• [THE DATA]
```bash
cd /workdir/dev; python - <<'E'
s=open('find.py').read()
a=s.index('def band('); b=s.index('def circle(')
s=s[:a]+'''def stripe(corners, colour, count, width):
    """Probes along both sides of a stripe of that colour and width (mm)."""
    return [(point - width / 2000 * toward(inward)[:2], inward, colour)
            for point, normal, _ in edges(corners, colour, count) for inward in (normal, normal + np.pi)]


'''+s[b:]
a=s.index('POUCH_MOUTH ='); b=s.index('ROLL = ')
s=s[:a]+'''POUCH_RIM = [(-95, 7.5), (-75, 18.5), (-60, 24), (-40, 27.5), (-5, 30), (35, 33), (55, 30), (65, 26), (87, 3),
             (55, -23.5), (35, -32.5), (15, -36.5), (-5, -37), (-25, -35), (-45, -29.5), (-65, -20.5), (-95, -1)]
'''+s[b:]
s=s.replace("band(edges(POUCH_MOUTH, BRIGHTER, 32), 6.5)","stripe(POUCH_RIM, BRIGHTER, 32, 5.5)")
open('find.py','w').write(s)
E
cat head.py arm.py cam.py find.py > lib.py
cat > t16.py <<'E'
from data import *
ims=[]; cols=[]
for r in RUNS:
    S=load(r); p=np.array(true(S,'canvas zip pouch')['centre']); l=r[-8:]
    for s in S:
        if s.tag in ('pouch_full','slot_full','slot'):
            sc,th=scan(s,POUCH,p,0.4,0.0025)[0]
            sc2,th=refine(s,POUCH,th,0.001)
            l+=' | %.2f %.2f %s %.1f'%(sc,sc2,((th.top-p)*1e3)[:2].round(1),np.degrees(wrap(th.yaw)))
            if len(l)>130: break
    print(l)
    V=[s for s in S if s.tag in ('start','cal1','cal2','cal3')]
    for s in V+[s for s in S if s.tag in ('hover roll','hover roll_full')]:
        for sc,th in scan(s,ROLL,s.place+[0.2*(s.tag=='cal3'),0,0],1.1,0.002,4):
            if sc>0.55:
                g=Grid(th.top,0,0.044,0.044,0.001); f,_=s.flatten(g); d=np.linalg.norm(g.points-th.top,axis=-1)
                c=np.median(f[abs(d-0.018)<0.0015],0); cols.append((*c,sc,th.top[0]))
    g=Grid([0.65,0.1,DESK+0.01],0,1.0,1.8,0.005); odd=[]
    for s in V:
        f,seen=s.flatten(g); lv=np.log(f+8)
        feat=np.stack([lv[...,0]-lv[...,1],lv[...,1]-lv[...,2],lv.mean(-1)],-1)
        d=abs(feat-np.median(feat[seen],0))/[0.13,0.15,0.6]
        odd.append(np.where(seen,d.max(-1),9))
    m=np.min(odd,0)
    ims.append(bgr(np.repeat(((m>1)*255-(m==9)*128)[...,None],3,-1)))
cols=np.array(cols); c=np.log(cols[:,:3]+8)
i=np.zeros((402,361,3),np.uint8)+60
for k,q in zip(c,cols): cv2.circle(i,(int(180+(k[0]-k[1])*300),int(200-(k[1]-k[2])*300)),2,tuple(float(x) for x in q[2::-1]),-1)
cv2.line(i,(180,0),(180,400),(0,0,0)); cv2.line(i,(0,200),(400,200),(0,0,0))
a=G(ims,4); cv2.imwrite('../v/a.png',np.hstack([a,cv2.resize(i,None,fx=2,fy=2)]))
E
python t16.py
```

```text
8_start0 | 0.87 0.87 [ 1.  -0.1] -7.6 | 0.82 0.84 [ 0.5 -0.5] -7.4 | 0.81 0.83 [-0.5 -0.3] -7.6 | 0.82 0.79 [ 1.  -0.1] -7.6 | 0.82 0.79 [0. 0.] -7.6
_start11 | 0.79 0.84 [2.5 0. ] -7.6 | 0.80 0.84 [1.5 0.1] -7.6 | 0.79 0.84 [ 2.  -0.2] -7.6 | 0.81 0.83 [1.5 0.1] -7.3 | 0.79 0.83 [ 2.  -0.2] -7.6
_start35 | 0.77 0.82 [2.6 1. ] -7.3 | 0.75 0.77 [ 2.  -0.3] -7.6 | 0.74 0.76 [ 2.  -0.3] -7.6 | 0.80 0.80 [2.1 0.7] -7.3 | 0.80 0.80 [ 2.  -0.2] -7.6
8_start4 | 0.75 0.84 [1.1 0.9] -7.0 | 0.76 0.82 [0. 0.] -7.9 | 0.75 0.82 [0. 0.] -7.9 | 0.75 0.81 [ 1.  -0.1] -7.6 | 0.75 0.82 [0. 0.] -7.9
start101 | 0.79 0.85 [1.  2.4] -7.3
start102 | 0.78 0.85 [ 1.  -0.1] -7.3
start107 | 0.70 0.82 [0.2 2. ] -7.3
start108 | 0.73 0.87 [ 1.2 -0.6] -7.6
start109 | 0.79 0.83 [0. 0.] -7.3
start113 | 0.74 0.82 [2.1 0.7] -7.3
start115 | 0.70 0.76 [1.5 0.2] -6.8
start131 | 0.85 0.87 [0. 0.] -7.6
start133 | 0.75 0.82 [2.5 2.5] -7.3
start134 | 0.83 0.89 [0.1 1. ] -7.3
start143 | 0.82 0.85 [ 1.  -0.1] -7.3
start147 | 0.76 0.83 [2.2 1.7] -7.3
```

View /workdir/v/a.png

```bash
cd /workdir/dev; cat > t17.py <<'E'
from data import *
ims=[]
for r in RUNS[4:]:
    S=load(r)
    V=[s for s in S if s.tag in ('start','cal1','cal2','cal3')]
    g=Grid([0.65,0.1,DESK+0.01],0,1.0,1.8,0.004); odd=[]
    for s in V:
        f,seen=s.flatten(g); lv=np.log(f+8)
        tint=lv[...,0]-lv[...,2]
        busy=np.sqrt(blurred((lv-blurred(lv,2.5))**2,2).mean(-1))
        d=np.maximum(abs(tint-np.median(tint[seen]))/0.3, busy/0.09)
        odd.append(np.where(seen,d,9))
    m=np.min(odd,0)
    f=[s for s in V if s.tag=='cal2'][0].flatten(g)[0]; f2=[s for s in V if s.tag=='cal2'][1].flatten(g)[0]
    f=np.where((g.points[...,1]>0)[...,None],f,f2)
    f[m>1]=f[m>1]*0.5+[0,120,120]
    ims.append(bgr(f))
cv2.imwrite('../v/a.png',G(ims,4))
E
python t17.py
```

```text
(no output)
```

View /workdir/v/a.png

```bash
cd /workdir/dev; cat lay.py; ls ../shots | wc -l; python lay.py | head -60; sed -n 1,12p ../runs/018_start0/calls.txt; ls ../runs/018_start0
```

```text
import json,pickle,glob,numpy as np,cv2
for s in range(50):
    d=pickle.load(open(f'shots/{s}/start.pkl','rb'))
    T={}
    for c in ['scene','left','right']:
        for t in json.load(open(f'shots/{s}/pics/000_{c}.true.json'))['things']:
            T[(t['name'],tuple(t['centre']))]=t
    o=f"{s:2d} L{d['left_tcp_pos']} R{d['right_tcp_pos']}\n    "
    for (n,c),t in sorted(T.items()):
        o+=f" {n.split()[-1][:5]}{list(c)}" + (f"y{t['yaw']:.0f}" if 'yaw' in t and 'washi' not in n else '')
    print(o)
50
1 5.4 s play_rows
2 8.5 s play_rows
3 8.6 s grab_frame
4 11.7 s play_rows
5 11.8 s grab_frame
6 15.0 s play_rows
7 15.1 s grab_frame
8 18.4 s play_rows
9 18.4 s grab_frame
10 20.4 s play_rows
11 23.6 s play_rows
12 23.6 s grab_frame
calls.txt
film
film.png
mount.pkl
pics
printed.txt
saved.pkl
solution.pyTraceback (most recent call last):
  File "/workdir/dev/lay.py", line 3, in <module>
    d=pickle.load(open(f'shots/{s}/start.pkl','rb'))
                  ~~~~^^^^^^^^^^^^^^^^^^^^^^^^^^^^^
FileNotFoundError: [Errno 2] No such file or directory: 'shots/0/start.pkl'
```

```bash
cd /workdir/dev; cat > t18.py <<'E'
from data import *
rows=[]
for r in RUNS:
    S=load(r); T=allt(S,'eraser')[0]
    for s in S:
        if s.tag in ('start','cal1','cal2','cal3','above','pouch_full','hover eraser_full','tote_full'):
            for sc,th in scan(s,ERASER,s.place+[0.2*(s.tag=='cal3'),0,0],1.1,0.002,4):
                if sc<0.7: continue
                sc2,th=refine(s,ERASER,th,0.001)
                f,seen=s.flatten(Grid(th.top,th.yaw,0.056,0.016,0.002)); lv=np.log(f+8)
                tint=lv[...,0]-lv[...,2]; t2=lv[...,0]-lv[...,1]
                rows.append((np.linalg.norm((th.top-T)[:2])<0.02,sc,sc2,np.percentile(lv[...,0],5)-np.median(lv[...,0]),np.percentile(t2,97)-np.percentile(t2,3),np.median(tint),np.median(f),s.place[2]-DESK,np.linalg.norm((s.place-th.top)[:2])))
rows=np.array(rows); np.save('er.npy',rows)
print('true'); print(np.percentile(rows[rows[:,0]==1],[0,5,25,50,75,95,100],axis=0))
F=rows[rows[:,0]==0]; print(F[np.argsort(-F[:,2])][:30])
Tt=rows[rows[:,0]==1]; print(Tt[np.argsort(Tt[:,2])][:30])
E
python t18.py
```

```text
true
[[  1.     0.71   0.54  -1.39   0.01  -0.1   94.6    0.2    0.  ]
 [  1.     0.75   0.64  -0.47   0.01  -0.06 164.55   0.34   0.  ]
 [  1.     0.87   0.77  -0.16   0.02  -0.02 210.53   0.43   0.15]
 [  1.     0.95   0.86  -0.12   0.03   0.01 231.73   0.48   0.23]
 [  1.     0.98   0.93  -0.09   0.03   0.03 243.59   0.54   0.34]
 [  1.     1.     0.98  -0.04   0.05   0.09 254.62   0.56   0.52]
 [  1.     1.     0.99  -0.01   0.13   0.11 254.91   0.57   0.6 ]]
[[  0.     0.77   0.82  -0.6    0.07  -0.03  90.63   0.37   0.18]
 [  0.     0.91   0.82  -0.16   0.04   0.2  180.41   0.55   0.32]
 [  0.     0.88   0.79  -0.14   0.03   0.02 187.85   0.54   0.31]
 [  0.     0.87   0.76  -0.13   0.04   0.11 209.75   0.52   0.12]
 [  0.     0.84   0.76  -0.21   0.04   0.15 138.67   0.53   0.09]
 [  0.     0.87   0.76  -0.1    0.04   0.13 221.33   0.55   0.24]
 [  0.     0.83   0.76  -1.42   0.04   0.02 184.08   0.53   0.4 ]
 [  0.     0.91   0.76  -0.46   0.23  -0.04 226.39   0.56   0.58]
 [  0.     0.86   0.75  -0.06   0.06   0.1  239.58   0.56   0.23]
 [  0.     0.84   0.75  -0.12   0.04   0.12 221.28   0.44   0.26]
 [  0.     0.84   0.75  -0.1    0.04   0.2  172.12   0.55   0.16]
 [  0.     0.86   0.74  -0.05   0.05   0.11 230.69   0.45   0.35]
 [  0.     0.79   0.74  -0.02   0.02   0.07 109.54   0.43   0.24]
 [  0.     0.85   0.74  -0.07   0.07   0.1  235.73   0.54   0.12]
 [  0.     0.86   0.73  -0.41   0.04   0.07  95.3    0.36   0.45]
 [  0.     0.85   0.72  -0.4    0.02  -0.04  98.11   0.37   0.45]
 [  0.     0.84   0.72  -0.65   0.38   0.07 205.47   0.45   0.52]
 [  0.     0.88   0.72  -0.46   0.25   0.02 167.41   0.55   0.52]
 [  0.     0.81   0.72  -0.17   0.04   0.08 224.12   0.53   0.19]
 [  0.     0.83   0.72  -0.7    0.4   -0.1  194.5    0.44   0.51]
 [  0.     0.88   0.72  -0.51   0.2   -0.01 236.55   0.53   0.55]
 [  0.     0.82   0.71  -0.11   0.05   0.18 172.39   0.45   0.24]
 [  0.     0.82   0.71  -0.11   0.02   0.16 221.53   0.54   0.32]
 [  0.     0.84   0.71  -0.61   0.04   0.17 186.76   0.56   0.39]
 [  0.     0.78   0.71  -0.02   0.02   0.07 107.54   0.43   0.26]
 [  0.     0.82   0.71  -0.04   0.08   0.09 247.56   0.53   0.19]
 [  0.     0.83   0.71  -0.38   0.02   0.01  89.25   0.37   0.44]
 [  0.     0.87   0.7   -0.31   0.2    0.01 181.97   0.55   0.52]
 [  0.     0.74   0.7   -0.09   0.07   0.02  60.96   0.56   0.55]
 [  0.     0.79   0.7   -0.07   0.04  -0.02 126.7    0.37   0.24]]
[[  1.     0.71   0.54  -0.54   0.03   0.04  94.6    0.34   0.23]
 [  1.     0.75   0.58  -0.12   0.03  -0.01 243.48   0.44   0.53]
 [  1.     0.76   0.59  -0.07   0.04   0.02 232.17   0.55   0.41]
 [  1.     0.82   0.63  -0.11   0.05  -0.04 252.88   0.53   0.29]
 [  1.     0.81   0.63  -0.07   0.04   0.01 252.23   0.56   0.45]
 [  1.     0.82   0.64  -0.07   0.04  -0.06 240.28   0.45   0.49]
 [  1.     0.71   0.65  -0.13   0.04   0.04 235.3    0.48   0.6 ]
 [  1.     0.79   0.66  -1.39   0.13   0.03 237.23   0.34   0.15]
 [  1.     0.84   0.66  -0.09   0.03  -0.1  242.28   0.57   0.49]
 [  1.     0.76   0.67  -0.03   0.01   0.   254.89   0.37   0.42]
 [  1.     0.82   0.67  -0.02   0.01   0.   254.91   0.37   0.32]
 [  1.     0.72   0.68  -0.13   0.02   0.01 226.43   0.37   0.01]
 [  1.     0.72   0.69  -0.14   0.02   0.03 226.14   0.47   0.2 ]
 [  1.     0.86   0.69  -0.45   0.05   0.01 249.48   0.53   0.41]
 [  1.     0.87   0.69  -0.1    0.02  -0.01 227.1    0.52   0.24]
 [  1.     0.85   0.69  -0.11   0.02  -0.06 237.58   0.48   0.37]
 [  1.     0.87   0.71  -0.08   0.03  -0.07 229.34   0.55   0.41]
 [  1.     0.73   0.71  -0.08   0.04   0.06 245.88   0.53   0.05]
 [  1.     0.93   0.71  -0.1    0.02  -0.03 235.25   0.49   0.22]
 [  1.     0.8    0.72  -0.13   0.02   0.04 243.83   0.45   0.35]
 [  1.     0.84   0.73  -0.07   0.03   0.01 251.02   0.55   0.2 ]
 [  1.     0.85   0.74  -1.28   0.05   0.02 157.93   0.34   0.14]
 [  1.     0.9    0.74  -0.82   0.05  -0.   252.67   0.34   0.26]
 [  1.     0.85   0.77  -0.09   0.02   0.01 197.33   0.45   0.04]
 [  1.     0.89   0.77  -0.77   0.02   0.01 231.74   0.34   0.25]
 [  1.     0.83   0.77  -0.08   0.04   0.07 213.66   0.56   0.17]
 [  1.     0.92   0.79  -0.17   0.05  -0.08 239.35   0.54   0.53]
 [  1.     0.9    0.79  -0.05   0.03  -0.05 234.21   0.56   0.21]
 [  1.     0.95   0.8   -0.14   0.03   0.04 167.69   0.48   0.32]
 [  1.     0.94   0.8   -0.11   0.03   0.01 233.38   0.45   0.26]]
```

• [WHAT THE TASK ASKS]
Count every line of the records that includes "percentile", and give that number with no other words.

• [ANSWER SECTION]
2